My friend who makes his little $2k movies mostly for fun has had an *iconic* TV star from the past in one of his films (the guy is no longer a star, and did it for fun) and had a female star from a couple of decades ago, who is still smokin’ hot... but no longer in her 20s. The shelf life for hot female stars is short - there’s a busload of new hot female stars arriving in Hollywood every day. So there are people out there who will do a movie for fun (no pay), which leads me to believe I can find someone who will work a day for very little pay.

The other way to go is to skip SAG contracts all together and use a Fi-Core actor. These are SAG actors who have fallen on hard times (or split with the union for political reasons) and can work for less than SAG minimum. Again, we are looking at people who may have once been famous, but now are out of work. I do not know who is and who is not Fi-Core, but I’ll bet Gary Colemen is... and everybody knows who he is. Other possibilities are music stars - a friend of mine made a horror movie with the lead singer from a very famous group in a small but pivotal role. And sports stars and comedians and anybody else who is not an professional actor... but everyone knows who they are. There are plenty of ways to get a face on the DVD box without breaking the bank. So my project will have at least *one* recognizable actor spread throughout the film (probably the hit target).

STUNTS


Someone asked about stunts after the last entry - and that’s a really good question. I am making an action movie... but won’t be able to afford a stunt team. This is where creativity comes into play. Back when I was making that ill-advised Super 8mm action feature, I also did not have a stunt team... but I had all kinds of action and even blew up a car (though not for real). Though I can probably round up some guys and gals with martial arts training - and probably most actors have some martial arts training - the main reason for doing those BOURNE style fights is budget.

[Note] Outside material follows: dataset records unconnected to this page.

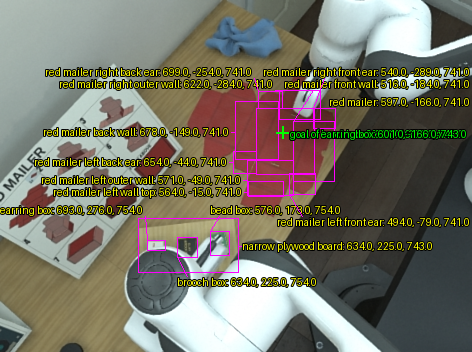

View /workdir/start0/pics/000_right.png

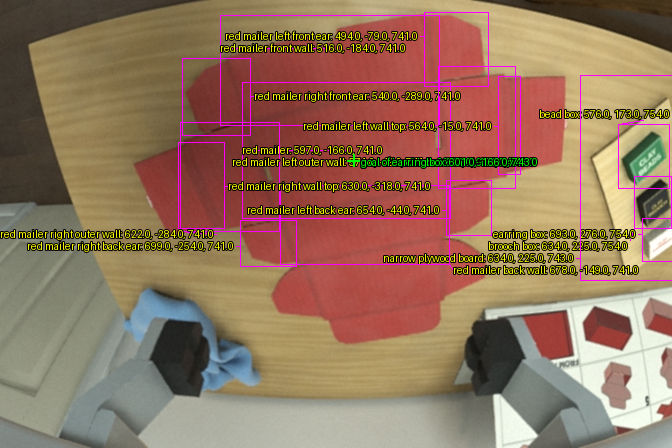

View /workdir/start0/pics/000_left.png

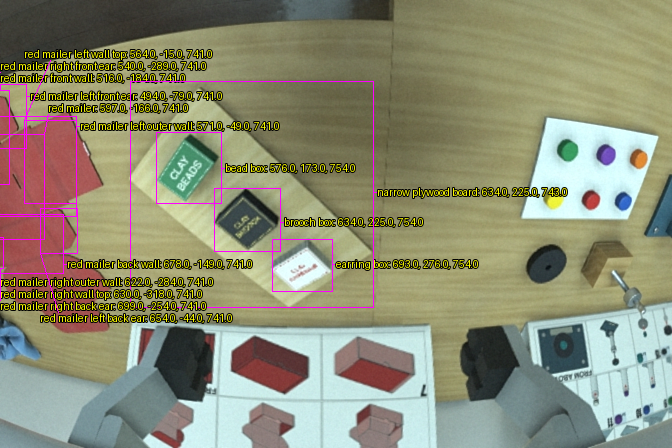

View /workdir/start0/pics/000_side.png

My friend Paul Kyriazi made an *amazing* martial arts film called WEAPONS OF DEATH (not available on VHS or DVD) that starred real martial arts guys. Paul’s theory was to set up the camera and let the guys fight - and the end has an amazing fight scene between Eric Lee and Gerald Okamura. They practiced it a bunch of times, then Paul filmed it - and it’s amazing to watch these two guys fight *for real* (okay - it’s still a movie and they pulled their punches - but there are sword fighting scenes that is *real* sword fighting... just will dull-edged swords). Paul seldom cut to a different angle, his theory is that you get to see real guys doing a real fight with no camera tricks. That is a great theory... if you have Eric Lee and Gerald Okamura.

I will not have them... I will have some guys who took a martial arts class once and lied on their resume, saying they were a black belt. So I will be cutting a lot.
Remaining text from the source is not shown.